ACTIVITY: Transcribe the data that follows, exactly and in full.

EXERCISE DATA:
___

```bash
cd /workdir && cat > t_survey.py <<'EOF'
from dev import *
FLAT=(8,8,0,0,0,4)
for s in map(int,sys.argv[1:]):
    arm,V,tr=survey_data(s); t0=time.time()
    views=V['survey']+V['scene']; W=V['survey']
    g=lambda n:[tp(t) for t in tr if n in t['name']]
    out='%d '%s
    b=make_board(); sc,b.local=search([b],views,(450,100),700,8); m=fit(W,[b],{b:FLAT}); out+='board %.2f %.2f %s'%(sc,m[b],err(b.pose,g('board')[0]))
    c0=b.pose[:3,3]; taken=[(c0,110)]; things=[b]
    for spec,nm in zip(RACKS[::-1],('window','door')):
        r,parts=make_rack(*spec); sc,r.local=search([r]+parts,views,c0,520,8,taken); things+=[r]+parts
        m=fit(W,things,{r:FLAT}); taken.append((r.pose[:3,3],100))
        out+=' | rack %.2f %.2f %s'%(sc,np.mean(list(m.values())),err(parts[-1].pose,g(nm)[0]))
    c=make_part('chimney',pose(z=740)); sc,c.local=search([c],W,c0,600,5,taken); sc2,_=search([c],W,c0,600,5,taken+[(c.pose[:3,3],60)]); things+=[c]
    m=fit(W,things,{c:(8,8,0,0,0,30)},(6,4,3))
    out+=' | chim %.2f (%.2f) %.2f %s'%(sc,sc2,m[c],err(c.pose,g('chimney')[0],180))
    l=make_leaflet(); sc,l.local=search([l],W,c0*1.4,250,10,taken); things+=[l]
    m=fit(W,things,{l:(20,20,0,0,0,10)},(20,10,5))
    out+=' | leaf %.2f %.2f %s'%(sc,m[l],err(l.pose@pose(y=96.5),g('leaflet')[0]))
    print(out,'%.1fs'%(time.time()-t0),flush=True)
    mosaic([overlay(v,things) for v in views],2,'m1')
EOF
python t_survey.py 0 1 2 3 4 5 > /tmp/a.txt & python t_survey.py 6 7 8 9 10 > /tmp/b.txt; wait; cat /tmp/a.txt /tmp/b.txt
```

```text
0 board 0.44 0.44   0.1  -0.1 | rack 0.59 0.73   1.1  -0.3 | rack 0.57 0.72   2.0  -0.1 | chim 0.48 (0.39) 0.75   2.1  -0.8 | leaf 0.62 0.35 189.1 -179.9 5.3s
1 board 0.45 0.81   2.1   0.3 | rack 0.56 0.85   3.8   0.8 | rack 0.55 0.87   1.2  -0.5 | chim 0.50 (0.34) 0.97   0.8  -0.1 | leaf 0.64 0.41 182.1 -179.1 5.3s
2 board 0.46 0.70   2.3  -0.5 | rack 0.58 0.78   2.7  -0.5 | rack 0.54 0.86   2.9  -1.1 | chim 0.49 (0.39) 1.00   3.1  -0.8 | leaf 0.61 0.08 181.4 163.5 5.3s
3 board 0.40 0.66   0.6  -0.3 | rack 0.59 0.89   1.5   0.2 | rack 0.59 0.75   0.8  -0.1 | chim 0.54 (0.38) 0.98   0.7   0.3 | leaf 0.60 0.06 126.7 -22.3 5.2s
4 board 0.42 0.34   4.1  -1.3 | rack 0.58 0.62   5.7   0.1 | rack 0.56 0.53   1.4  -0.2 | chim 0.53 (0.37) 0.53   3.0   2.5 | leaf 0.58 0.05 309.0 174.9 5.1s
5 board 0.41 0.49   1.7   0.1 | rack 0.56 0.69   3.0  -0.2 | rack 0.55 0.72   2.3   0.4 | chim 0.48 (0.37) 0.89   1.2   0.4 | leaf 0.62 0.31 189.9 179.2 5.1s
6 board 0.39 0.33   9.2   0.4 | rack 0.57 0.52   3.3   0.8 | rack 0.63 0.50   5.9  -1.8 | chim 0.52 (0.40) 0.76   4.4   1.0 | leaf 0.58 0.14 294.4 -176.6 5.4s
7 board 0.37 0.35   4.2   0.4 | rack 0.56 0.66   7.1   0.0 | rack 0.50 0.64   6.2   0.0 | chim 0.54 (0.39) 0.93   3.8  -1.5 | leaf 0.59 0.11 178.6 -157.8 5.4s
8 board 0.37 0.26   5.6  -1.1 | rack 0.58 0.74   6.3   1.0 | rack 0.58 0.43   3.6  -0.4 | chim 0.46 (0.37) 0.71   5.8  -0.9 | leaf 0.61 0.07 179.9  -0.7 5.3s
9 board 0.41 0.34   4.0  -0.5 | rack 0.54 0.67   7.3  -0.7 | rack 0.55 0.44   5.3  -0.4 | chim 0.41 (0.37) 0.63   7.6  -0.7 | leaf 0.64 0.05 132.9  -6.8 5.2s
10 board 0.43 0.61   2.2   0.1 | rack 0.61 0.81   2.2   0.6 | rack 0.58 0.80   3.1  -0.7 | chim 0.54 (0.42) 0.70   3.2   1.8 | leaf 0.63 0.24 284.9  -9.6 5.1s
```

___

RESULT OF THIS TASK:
```bash
cd /workdir && cat > t_survey.py <<'EOF'
from dev import *
FLAT=(8,8,0,0,0,4)
for s in map(int,sys.argv[1:]):
    arm,V,tr=survey_data(s); t0=time.time()
    views=V['survey']+V['scene']; W=V['survey']
    g=lambda n:[tp(t) for t in tr if n in t['name']]
    out='%d '%s
    b=make_board(); sc,b.local=search([b],views,(450,100),700,8); m=fit(W,[b],{b:FLAT}); out+='board %.2f %.2f %s'%(sc,m[b],err(b.pose,g('board')[0]))
    c0=b.pose[:3,3]; taken=[(c0,110)]; things=[b]
    for spec,nm in zip(RACKS[::-1],('window','door')):
        r,parts=make_rack(*spec); sc,r.local=search([r]+parts,views,c0,520,8,taken); things+=[r]+parts
        m=fit(W,things,{r:FLAT}); taken.append((r.pose[:3,3],100))
        out+=' | rack %.2f %.2f %s'%(sc,np.mean(list(m.values())),err(parts[-1].pose,g(nm)[0]))
    c=make_part('chimney',pose(z=740)); sc,c.local=search([c],W,c0,600,5,taken); sc2,_=search([c],W,c0,600,5,taken+[(c.pose[:3,3],60)]); things+=[c]
    m=fit(W,things,{c:(8,8,0,0,0,30)},(6,4,3))
    out+=' | chim %.2f (%.2f) %.2f %s'%(sc,sc2,m[c],err(c.pose,g('chimney')[0],180))
    l=make_leaflet(); sc,l.local=search([l],W,c0*1.4,250,10,taken); things+=[l]
    m=fit(W,things,{l:(20,20,0,0,0,10)},(20,10,5))
    out+=' | leaf %.2f %.2f %s'%(sc,m[l],err(l.pose@pose(y=96.5),g('leaflet')[0]))
    print(out,'%.1fs'%(time.time()-t0),flush=True)
    mosaic([overlay(v,things) for v in views],2,'m1')
EOF
python t_survey.py 0 1 2 3 4 5 > /tmp/a.txt & python t_survey.py 6 7 8 9 10 > /tmp/b.txt; wait; cat /tmp/a.txt /tmp/b.txt
```

```text
0 board 0.44 0.44   0.1  -0.1 | rack 0.59 0.73   1.1  -0.3 | rack 0.57 0.72   2.0  -0.1 | chim 0.48 (0.39) 0.75   2.1  -0.8 | leaf 0.62 0.35 189.1 -179.9 5.3s
1 board 0.45 0.81   2.1   0.3 | rack 0.56 0.85   3.8   0.8 | rack 0.55 0.87   1.2  -0.5 | chim 0.50 (0.34) 0.97   0.8  -0.1 | leaf 0.64 0.41 182.1 -179.1 5.3s
2 board 0.46 0.70   2.3  -0.5 | rack 0.58 0.78   2.7  -0.5 | rack 0.54 0.86   2.9  -1.1 | chim 0.49 (0.39) 1.00   3.1  -0.8 | leaf 0.61 0.08 181.4 163.5 5.3s
3 board 0.40 0.66   0.6  -0.3 | rack 0.59 0.89   1.5   0.2 | rack 0.59 0.75   0.8  -0.1 | chim 0.54 (0.38) 0.98   0.7   0.3 | leaf 0.60 0.06 126.7 -22.3 5.2s
4 board 0.42 0.34   4.1  -1.3 | rack 0.58 0.62   5.7   0.1 | rack 0.56 0.53   1.4  -0.2 | chim 0.53 (0.37) 0.53   3.0   2.5 | leaf 0.58 0.05 309.0 174.9 5.1s
5 board 0.41 0.49   1.7   0.1 | rack 0.56 0.69   3.0  -0.2 | rack 0.55 0.72   2.3   0.4 | chim 0.48 (0.37) 0.89   1.2   0.4 | leaf 0.62 0.31 189.9 179.2 5.1s
6 board 0.39 0.33   9.2   0.4 | rack 0.57 0.52   3.3   0.8 | rack 0.63 0.50   5.9  -1.8 | chim 0.52 (0.40) 0.76   4.4   1.0 | leaf 0.58 0.14 294.4 -176.6 5.4s
7 board 0.37 0.35   4.2   0.4 | rack 0.56 0.66   7.1   0.0 | rack 0.50 0.64   6.2   0.0 | chim 0.54 (0.39) 0.93   3.8  -1.5 | leaf 0.59 0.11 178.6 -157.8 5.4s
8 board 0.37 0.26   5.6  -1.1 | rack 0.58 0.74   6.3   1.0 | rack 0.58 0.43   3.6  -0.4 | chim 0.46 (0.37) 0.71   5.8  -0.9 | leaf 0.61 0.07 179.9  -0.7 5.3s
9 board 0.41 0.34   4.0  -0.5 | rack 0.54 0.67   7.3  -0.7 | rack 0.55 0.44   5.3  -0.4 | chim 0.41 (0.37) 0.63   7.6  -0.7 | leaf 0.64 0.05 132.9  -6.8 5.2s
10 board 0.43 0.61   2.2   0.1 | rack 0.61 0.81   2.2   0.6 | rack 0.58 0.80   3.1  -0.7 | chim 0.54 (0.42) 0.70   3.2   1.8 | leaf 0.63 0.24 284.9  -9.6 5.1s
```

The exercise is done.